Bien que le cheikh savait parfaitement comment se montrer impassible, Kate lut dans son regard qu'il s'apprêtait à lui mentir pour l'épargner.
- Je t'en prie Nazir, n'essaye pas de m'épargner.
- Au contraire, à mon humble avis je pense que c'est inutile que tu prennes connaissance de ce que cet homme a pu dire avant que je le tue.
- Je sais très bien ce qu'il a pu dire tu sais, rétorqua Kate en essuyant sa joue.
- Alors pour quelle raison t'infliger ça ? À quoi bon vouloir savoir ce qui est sorti de la bouche de ce psychopathe ?
Il avait raison, ça serait plutôt douloureux que bénéfique pour elle, mais elle n'était pas dupe et les souvenirs commençaient à se raviver. Une image assez précise de Nazir courrait dans sa tête comme un flash. Son visage ensanglanté, l'odeur de rouille, ses mains couvertes de sang.
- Je devine aisément qu'il n'a pas eu une mort sans douleur et je le sais parce que tu étais...

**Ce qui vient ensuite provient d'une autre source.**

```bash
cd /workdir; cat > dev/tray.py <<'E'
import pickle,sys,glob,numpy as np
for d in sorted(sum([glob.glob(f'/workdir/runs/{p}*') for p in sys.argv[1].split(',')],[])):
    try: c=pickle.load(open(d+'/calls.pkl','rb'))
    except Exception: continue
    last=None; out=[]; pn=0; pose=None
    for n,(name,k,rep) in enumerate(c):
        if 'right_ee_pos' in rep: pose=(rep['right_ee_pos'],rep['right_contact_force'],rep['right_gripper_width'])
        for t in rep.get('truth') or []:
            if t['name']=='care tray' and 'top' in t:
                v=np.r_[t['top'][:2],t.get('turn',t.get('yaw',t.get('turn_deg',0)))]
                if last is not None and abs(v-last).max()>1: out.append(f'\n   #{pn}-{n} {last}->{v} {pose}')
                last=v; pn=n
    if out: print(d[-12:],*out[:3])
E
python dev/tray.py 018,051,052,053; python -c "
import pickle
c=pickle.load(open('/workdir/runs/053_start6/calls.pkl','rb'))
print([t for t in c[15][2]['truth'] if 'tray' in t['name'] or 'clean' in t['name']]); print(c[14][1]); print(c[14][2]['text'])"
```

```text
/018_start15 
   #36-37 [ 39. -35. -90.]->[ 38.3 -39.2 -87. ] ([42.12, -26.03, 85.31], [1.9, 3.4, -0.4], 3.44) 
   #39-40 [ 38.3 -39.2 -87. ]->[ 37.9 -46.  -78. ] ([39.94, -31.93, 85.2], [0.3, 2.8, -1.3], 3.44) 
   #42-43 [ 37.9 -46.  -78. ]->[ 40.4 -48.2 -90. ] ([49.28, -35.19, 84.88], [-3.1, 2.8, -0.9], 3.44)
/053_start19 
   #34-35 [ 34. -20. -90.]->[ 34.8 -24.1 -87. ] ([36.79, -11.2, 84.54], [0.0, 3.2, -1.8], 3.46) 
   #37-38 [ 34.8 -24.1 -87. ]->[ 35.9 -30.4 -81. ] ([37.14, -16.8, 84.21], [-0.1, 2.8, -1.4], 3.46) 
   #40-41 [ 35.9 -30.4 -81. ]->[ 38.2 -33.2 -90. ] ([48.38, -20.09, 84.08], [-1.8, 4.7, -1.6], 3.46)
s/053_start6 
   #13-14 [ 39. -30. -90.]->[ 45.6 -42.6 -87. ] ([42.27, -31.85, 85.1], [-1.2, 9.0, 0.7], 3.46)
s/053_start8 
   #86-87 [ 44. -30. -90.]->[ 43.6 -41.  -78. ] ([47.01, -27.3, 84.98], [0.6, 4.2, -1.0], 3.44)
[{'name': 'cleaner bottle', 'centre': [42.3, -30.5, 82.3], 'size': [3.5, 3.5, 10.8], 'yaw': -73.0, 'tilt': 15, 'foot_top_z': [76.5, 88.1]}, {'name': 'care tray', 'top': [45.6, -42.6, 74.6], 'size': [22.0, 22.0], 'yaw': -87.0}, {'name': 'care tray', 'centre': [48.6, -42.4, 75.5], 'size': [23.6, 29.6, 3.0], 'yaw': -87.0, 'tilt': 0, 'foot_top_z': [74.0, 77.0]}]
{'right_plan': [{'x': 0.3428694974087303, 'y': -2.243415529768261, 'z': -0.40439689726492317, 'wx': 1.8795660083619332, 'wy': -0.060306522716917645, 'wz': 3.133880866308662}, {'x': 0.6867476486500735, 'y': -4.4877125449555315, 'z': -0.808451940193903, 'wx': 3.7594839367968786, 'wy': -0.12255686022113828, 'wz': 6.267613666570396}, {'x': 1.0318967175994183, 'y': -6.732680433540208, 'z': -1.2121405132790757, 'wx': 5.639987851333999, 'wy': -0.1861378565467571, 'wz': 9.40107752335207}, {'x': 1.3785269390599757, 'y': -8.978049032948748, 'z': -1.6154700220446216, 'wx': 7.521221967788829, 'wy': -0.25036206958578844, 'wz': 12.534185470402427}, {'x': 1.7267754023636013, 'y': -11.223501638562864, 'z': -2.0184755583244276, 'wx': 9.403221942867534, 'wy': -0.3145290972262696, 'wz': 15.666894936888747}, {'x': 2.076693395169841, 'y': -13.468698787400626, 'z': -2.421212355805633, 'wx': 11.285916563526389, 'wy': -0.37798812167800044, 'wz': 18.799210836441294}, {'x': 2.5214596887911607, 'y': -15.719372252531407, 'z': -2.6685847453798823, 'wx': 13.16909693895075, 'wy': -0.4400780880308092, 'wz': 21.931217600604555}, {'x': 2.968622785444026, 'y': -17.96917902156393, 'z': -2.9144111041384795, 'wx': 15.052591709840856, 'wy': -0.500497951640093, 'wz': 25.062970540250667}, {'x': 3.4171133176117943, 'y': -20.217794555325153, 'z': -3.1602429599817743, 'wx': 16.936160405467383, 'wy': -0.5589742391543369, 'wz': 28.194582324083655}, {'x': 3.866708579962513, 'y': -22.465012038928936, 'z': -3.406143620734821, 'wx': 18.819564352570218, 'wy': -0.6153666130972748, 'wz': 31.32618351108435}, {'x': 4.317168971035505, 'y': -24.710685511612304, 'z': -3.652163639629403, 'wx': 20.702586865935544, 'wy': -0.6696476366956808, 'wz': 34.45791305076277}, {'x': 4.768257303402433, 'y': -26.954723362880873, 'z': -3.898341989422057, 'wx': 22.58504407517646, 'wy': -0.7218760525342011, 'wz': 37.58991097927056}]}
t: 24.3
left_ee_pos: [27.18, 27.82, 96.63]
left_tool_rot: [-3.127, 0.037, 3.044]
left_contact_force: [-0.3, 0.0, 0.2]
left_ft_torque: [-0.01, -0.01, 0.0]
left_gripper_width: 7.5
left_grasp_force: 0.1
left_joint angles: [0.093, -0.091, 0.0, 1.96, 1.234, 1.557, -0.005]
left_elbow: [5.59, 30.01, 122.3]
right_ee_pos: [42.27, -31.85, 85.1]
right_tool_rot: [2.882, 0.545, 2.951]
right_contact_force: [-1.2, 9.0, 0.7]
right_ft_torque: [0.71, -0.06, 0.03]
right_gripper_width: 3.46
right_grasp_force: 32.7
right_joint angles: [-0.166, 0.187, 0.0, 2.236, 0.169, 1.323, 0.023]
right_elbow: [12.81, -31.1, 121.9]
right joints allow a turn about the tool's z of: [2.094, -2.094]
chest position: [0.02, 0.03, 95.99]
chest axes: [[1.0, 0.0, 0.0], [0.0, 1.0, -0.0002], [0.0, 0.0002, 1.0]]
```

- Il a laissé entendre qu'il allait te vendre à nouveau, la coupa-t-il brutalement, les yeux noirs de colère. Il avait ce sourire lubrique et cette voix excitée. Je lui ai bondi dessus et je l'ai dépecé comme un animal.
Kate retint sa respiration, les yeux rivés sur ses mâchoires carrées qui étaient contractées violemment. Un frisson courut sur son visage alors que la douleur de l'entaille à son front commençait à lui faire mal.
- Est-ce que ça te soulage de le savoir ? Demanda-t-il sombrement.
Kate essaya de se relever mais il pressa ses épaules pour l'en empêcher.
- Je ne peux pas m'empêcher de me dire que si...
Kate déglutit difficilement en fermant brièvement les yeux, incapable d'exprimer la suite.
- Je t'écoute habibti.
- Est-ce c'est mal de se dire que...je ne regrette pas d'avoir souffert dans cette voiture où tu m'as trouvé ? Parce que si je n'étais pas passé par cette souffrance jamais je...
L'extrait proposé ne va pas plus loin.